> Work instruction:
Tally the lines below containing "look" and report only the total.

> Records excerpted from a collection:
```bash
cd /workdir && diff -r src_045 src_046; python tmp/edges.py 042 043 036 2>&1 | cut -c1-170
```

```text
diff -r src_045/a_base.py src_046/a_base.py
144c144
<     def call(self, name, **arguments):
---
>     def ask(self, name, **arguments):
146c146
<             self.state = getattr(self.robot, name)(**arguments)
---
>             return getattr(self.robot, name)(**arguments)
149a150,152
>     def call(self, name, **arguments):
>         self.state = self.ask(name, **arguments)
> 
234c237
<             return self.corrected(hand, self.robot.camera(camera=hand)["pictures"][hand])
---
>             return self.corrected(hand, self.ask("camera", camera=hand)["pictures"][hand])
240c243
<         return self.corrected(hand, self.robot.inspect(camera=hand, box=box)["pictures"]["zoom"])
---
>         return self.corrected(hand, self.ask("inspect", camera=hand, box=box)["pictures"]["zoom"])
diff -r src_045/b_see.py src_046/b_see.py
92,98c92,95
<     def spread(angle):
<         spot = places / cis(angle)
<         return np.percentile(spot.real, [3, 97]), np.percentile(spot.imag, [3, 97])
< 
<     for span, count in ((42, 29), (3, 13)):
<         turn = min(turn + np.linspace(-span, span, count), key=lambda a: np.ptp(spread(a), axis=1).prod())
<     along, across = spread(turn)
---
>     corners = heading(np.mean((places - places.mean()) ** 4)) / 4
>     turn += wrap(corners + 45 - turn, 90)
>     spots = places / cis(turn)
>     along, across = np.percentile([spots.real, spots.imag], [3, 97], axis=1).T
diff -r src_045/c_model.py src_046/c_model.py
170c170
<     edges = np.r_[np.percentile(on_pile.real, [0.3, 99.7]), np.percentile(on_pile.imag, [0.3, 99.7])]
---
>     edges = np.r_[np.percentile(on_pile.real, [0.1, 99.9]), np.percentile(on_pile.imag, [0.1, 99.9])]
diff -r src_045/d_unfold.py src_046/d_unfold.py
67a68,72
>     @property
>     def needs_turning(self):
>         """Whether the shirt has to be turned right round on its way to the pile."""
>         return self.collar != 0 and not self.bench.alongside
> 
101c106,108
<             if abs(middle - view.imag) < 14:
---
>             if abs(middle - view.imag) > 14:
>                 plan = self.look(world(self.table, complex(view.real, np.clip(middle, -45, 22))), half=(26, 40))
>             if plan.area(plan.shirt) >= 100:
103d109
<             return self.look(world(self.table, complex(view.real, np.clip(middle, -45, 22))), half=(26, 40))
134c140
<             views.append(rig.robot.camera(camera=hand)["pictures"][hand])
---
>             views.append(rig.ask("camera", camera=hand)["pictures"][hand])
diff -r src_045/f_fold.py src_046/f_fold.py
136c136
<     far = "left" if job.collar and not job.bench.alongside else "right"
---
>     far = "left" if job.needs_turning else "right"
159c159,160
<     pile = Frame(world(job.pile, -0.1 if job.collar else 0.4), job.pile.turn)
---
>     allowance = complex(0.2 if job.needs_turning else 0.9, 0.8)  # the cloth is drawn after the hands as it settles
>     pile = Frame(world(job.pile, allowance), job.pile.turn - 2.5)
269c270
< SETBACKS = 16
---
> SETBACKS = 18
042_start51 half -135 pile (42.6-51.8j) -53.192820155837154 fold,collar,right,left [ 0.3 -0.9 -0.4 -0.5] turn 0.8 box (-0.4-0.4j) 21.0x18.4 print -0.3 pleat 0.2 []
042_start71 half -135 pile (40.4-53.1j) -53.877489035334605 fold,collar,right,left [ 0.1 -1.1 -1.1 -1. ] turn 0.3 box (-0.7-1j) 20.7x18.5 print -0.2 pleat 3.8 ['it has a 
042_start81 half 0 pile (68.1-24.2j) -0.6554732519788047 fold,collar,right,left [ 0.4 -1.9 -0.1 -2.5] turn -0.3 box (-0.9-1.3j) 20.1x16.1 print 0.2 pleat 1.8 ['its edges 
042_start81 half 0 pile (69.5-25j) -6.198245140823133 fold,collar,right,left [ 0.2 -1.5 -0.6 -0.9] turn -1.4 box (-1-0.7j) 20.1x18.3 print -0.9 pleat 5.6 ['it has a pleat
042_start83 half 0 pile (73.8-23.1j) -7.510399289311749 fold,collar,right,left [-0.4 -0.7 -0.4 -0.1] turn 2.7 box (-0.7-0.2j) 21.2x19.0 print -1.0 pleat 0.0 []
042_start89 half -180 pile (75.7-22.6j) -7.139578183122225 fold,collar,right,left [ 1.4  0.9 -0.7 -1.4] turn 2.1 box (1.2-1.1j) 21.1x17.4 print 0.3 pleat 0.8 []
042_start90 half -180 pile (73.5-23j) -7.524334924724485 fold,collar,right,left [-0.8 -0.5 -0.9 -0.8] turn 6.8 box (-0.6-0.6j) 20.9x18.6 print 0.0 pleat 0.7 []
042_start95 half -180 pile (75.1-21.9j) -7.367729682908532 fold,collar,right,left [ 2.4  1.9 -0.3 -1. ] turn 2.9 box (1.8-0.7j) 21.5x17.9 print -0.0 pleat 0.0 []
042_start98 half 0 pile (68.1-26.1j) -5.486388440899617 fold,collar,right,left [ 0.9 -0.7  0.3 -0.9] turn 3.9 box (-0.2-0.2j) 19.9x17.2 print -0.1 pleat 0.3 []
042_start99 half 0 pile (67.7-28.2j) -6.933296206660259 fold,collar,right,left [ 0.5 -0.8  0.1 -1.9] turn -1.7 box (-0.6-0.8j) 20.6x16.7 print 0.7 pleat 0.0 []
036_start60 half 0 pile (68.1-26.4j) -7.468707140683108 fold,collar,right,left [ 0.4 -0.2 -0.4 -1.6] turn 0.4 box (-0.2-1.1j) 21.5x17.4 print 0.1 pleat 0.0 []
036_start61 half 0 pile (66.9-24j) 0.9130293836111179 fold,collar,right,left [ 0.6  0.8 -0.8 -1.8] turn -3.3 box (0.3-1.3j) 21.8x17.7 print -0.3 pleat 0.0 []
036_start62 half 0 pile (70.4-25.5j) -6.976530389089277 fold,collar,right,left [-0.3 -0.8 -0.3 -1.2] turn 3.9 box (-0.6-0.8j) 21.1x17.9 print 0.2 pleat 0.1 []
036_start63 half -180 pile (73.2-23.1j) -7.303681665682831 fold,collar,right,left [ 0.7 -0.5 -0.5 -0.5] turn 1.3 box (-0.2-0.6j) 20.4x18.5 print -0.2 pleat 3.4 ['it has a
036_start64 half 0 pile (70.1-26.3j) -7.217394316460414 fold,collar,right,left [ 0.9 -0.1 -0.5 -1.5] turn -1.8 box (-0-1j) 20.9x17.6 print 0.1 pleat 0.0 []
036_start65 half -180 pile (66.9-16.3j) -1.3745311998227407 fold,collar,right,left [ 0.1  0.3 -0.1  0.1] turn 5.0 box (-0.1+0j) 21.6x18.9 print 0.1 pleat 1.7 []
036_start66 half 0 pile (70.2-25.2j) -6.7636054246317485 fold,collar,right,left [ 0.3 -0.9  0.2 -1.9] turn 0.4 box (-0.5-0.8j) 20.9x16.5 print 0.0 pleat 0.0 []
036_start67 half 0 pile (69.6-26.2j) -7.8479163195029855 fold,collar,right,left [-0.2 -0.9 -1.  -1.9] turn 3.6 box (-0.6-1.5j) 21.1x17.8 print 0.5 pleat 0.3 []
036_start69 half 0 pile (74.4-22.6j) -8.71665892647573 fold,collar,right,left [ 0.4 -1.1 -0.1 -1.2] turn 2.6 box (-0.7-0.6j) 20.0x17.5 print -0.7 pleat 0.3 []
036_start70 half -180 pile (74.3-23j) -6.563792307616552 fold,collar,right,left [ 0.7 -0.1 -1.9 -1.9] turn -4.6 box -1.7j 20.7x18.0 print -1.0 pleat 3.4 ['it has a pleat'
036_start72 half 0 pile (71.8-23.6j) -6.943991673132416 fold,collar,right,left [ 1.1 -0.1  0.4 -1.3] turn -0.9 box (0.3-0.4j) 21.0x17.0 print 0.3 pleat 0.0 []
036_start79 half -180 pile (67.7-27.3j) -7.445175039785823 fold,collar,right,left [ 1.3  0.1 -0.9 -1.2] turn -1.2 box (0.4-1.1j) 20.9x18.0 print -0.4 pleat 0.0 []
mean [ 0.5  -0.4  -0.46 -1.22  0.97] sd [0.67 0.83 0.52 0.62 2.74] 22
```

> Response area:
2